Le preguntaba a un amigo, a quien le apasiona el fútbol, ¿qué tienen en común los dos equipos que se enfrentaron en la final de la Champions League? Él no lo pensó mucho y me respondió: “Tienen grandes figuras, pero la estrategia no gira alrededor de ellas, sino en función del equipo”.

Y haciendo una retrospectiva, los equipos que últimamente han alcanzado el éxito en el ámbito deportivo parecen tener esa condición. En el ámbito laboral, generar este tipo de equipos exitosos suele ser el sueño de cualquier director general. Pero ¿cómo se consiguen?

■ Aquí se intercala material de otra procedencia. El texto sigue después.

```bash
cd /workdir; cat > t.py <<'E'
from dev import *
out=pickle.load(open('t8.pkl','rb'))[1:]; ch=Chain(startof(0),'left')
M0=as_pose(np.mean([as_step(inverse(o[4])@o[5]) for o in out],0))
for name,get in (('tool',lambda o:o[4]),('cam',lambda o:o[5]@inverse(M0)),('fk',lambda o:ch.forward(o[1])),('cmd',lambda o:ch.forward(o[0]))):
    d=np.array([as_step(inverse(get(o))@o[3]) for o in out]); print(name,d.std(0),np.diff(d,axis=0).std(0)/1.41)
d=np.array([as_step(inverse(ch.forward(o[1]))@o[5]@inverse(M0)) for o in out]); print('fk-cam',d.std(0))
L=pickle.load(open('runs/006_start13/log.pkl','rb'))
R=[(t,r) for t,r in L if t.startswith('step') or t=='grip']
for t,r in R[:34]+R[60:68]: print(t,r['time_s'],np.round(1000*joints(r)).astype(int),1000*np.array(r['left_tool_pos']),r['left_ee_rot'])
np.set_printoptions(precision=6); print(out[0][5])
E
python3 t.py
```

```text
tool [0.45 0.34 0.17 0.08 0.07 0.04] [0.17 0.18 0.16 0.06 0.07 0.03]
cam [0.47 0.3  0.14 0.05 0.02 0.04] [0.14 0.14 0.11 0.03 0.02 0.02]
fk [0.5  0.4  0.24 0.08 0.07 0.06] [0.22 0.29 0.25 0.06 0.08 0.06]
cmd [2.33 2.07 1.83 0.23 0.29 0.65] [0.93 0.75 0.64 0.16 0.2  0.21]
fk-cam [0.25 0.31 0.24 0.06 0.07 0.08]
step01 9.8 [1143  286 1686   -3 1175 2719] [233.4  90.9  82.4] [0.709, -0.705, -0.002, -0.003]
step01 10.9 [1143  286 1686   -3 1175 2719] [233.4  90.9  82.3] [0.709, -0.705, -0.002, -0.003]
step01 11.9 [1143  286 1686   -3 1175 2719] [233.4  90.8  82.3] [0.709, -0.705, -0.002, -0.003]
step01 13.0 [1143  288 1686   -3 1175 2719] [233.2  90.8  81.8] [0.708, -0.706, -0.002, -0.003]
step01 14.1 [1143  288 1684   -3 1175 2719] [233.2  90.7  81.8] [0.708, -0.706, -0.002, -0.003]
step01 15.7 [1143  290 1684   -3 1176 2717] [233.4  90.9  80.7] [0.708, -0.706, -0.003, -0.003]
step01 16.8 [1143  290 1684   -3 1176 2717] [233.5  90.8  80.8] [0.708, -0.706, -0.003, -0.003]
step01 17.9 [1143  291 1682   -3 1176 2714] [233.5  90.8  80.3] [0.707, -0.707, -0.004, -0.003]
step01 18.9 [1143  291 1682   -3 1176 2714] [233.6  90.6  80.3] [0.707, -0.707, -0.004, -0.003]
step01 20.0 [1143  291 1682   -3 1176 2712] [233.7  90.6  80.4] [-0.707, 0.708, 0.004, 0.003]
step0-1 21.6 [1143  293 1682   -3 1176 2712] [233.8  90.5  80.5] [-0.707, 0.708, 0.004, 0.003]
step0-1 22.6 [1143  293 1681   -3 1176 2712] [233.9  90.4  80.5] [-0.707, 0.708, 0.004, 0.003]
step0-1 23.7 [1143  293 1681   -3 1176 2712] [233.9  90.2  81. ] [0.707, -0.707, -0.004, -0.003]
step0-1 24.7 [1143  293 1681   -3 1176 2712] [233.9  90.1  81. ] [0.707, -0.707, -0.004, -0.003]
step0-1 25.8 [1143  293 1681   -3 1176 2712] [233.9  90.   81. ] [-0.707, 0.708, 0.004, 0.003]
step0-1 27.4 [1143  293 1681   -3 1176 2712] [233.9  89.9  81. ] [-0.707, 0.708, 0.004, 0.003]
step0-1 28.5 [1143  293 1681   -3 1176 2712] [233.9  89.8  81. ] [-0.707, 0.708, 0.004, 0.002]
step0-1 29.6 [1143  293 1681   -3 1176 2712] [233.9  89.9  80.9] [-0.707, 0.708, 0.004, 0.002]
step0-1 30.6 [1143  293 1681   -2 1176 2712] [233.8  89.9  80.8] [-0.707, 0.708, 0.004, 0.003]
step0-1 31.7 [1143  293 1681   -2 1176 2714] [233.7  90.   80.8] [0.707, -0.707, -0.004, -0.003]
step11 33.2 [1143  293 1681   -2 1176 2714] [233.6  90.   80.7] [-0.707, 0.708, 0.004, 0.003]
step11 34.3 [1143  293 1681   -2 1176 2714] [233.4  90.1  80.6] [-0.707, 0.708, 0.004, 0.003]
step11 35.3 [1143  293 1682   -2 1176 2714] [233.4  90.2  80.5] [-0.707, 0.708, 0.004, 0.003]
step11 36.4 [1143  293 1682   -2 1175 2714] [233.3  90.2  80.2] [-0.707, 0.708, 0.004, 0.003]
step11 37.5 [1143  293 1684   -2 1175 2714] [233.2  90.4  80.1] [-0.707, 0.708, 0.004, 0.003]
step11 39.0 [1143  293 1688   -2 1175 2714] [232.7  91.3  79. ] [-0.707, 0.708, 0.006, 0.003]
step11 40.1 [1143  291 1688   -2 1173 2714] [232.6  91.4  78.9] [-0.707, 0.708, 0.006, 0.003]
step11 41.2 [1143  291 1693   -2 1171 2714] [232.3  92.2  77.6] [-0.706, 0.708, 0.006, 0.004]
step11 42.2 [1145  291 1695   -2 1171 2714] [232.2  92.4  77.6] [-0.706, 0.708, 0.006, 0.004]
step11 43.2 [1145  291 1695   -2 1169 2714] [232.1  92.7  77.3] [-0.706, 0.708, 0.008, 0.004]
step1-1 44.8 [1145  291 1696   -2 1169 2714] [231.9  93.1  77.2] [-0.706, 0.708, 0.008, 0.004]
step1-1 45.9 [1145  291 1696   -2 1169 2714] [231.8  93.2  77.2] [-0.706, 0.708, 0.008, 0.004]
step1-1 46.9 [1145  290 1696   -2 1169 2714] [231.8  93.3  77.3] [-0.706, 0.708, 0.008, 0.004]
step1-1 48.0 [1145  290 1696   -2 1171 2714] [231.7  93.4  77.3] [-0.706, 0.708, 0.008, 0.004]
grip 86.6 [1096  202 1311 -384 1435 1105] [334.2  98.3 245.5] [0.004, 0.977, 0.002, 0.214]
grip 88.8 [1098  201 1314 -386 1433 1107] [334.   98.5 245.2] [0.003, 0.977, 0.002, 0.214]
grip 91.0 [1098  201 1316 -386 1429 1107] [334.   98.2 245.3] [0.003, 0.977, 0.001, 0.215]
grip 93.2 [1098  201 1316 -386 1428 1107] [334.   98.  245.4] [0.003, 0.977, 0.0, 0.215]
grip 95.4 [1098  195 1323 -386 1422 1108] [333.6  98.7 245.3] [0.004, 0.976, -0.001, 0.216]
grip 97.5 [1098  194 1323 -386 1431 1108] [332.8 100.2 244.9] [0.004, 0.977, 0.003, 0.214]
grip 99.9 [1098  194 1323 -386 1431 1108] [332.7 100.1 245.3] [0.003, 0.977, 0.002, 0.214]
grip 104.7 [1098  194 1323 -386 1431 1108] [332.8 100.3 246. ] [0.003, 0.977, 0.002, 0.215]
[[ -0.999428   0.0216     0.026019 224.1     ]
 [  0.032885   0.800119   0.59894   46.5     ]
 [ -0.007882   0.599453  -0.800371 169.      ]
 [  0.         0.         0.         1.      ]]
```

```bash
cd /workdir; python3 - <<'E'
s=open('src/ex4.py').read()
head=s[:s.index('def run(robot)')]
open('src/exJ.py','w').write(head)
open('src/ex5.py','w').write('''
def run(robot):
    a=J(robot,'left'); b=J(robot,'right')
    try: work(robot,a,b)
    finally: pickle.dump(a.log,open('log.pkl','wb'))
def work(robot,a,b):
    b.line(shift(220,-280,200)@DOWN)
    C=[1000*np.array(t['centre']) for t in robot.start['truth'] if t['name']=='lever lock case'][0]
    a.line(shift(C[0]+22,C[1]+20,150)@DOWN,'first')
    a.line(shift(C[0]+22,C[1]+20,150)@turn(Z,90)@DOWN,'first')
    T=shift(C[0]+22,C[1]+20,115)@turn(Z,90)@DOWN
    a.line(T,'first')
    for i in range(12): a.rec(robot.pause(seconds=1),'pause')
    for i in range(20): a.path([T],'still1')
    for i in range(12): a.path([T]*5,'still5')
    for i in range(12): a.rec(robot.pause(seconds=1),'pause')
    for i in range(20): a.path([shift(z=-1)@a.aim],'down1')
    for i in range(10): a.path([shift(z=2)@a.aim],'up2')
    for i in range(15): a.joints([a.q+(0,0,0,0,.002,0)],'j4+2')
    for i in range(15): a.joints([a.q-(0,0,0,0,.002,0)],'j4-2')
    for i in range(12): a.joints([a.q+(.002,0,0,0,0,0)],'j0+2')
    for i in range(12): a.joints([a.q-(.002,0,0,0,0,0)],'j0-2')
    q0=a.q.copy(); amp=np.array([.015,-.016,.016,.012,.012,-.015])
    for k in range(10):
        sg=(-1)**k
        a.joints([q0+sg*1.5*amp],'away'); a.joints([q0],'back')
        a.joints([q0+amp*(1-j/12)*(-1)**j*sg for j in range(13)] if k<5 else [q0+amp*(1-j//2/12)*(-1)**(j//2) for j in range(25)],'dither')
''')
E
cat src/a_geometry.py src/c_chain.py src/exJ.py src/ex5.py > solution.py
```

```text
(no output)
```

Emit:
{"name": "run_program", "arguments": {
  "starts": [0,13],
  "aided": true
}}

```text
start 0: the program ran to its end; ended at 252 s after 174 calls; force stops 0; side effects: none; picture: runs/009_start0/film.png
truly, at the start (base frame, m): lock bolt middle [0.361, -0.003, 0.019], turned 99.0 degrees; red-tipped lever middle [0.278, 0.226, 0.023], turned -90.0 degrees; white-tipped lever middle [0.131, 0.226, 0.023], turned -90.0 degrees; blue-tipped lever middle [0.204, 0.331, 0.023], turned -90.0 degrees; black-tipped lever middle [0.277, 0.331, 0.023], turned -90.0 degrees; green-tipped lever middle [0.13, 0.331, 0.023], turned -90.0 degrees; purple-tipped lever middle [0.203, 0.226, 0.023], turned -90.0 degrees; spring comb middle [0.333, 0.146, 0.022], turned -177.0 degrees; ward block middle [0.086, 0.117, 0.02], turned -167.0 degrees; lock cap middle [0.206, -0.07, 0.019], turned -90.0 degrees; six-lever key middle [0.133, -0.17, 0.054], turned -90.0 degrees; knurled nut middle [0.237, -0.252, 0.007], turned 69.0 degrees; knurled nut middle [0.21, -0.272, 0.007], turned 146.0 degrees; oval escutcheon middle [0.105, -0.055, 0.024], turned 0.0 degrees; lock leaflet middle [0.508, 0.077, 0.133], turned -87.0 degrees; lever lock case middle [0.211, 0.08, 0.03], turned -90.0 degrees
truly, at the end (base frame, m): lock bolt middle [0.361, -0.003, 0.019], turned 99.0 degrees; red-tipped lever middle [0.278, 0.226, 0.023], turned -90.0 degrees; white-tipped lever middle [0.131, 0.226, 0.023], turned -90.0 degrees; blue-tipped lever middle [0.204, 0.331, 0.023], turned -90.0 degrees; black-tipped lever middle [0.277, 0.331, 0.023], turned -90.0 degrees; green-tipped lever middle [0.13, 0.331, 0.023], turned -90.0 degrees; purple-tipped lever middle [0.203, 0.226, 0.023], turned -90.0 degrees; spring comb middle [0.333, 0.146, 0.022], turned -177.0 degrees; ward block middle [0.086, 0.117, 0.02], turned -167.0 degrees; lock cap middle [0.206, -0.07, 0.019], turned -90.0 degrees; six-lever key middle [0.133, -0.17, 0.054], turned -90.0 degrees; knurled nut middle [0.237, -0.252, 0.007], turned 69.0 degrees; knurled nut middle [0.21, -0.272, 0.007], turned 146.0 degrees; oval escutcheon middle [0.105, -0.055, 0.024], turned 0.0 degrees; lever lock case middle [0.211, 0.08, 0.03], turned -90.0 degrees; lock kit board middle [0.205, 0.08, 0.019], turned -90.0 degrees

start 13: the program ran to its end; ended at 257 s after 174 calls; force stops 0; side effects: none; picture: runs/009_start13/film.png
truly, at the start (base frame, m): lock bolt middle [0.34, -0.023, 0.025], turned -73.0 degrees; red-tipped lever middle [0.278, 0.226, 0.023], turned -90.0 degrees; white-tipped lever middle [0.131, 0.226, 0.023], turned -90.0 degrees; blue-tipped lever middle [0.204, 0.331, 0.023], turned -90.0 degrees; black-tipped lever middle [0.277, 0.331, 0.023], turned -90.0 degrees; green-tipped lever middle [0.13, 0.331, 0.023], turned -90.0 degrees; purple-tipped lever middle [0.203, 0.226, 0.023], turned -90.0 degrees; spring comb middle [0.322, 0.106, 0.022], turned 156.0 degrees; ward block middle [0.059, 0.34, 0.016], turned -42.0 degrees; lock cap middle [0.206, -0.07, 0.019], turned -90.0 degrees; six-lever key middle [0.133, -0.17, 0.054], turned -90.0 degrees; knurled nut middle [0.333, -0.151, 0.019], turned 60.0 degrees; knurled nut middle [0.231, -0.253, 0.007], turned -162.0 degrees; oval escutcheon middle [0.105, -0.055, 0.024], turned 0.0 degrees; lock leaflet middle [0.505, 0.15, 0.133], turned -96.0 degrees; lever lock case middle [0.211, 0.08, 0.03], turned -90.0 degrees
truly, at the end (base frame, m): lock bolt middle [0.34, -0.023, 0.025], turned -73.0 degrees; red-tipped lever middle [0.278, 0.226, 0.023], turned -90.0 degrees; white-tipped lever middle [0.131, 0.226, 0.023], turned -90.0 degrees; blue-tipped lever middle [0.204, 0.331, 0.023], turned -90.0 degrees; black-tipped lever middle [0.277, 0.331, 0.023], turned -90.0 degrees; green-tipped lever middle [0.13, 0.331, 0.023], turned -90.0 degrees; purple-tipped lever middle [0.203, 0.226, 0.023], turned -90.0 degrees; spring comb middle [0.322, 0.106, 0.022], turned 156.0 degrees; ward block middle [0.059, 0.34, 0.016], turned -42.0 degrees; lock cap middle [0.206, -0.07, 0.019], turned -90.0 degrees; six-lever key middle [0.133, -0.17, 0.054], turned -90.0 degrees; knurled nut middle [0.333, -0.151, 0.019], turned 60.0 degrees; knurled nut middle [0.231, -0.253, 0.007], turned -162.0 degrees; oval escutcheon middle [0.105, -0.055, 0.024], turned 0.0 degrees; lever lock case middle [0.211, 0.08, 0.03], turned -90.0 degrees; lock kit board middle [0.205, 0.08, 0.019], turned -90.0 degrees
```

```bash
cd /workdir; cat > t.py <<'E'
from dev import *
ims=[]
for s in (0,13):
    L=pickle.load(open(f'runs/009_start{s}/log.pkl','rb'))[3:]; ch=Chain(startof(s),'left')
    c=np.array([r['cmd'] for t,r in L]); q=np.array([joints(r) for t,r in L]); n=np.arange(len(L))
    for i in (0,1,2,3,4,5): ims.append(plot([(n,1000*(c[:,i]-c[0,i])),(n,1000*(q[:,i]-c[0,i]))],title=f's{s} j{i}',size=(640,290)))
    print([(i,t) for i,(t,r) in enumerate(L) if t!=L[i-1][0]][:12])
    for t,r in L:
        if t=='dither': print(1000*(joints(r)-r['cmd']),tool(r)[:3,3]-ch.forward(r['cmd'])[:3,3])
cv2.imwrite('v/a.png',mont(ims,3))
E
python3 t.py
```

Margaret Heffernan, experta en liderazgo y colaboración, comenta que los equipos más exitosos tienen algunas características comunes: un alto grado de empatía entre los integrantes, el mismo tiempo para expresarse y las mismas posibilidades de ser escuchados. Por nuestro lado, puedo afirmar que con base en la investigación realizada en los programas de Humane Consulting Group, realizados en diferentes empresas desde el año 2015 al 2020, más del 90 % de los equipos que se destacaron tenían estas características. Además, observamos que fueron capaces de generar un ambiente acogedor en el cual lograron divertirse cuando trabajaron juntos.

¿Qué hace que estos equipos puedan desarrollarse? Su gestión es el resultado de una serie de hitos y condiciones que enriquecen la cultura organizacional y responden a la estrategia de la empresa. En primer lugar, se necesita una dirección que promueva una cultura de colaboración y transparencia entre los líderes. En segundo lugar, un estilo de trabajo que fomente las relaciones entre las personas y busque el desarrollo de todos los integrantes del equipo. Tercero, una gestión transversal de proyectos que integre las áreas para que todos puedan aportar desde su especialidad; y finalmente, un claro enfoque para buscar soluciones que permitan encantar a los clientes -internos o externos-.

En estos tiempos complejos que estamos cursando, se debe priorizar una estrategia alineada a la cultura organizacional, para promover la formación de equipos exitosos, cuyo resultado final debería fidelizar a los clientes. Y en el camino forjaremos la identidad de los colaboradores, quienes se sentirán parte de un equipo al que quieren ver ganar. (O)

Sabremos que hemos realizado un buen trabajo cuando los colaboradores celebren juntos los triunfos, y, ante cualquier dificultad, cierren líneas, estrechen las manos, y exclamen “¡ánimo, que el equipo gana!”.